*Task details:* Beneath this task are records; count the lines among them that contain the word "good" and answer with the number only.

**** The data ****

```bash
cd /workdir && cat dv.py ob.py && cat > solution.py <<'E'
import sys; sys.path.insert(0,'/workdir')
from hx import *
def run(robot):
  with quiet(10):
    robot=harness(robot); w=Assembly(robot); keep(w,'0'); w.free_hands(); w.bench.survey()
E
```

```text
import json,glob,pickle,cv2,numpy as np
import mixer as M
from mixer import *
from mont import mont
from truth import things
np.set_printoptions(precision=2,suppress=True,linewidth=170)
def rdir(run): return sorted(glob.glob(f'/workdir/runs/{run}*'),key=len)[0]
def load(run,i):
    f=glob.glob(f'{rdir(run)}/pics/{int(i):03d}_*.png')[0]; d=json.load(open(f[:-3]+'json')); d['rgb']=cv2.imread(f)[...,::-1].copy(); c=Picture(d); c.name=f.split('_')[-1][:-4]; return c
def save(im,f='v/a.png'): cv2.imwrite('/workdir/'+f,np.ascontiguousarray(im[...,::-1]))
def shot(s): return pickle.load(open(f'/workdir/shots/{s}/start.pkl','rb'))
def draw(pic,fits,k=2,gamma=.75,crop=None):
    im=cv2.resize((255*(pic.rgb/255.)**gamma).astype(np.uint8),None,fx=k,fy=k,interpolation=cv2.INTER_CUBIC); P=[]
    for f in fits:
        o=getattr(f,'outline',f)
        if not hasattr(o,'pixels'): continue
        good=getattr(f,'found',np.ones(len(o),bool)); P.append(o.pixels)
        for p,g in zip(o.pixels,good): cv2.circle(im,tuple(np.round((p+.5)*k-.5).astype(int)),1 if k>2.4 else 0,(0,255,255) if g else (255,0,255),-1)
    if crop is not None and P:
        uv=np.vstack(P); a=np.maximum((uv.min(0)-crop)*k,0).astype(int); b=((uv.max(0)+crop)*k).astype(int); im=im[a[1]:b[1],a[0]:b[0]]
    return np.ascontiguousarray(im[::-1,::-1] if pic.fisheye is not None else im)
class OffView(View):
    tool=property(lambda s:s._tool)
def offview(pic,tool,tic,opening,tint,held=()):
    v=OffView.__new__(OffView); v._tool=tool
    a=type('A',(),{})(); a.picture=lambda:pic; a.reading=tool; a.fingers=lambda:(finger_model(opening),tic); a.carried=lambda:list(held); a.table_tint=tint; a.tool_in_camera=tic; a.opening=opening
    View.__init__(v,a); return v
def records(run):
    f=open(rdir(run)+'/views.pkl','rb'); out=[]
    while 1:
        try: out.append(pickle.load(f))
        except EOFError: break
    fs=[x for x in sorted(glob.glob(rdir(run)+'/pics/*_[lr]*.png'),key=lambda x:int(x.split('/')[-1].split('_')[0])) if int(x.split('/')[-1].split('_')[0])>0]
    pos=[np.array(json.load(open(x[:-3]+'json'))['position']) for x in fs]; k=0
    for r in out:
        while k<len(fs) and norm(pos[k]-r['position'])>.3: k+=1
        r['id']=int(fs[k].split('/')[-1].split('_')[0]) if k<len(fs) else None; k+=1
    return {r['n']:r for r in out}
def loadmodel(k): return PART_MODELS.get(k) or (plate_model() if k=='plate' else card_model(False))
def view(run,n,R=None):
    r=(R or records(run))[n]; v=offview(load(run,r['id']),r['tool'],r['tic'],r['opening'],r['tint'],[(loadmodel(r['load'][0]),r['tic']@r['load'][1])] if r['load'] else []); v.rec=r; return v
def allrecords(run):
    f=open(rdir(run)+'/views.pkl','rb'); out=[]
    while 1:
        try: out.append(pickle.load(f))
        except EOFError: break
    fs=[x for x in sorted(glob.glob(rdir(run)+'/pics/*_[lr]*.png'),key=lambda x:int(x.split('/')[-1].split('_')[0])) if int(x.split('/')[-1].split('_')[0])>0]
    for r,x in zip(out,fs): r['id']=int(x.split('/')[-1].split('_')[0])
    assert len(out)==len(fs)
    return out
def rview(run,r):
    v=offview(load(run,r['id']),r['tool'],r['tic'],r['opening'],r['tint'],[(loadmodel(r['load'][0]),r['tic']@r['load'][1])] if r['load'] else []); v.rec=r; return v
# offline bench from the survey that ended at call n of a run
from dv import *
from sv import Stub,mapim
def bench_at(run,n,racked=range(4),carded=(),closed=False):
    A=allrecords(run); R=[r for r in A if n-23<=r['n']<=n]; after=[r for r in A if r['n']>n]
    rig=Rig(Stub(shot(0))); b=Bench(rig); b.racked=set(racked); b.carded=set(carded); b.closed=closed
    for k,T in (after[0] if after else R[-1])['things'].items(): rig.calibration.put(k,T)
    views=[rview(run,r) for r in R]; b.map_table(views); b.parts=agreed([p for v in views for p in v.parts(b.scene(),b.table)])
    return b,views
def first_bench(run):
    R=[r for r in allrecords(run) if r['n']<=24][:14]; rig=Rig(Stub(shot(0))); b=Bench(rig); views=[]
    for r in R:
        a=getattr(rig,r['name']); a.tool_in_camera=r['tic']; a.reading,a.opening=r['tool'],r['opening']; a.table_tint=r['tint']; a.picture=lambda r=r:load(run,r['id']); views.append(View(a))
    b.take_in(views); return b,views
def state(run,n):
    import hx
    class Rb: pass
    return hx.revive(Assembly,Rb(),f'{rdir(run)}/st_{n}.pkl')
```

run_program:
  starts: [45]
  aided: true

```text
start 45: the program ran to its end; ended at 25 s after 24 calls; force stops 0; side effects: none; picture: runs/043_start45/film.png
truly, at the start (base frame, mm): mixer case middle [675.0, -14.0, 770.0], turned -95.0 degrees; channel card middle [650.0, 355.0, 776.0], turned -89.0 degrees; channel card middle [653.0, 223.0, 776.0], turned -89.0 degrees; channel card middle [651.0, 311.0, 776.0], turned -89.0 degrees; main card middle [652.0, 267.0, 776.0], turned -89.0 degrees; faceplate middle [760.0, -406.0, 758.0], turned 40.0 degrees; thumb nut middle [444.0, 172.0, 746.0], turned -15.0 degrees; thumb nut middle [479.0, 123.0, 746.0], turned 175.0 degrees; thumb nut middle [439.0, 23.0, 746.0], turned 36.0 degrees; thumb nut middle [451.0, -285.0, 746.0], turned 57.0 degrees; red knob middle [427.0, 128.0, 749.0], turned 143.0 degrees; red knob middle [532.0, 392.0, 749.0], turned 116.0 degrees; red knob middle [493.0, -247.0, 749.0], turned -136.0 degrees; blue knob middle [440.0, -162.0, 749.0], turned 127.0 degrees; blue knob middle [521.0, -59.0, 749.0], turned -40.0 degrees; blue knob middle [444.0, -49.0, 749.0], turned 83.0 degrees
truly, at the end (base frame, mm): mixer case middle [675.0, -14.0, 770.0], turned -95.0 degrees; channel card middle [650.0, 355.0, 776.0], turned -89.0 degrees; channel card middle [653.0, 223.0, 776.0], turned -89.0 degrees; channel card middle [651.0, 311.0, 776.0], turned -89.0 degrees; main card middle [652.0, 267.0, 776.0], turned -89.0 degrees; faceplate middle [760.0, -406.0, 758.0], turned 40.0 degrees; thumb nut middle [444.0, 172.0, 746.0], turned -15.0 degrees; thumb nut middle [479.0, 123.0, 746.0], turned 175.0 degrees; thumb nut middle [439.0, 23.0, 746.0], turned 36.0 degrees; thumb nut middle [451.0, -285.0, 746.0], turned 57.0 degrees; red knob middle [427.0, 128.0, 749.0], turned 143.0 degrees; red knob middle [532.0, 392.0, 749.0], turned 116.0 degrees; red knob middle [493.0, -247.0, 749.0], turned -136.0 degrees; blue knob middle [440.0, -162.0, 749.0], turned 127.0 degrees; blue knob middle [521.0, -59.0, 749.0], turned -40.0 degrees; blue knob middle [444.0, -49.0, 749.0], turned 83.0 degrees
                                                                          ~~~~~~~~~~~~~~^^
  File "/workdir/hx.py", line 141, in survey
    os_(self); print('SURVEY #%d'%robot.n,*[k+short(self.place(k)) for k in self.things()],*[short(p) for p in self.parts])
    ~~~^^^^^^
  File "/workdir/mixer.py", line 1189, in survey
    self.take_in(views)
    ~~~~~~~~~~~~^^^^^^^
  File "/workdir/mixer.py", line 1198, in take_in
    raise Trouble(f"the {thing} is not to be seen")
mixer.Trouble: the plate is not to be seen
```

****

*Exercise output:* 2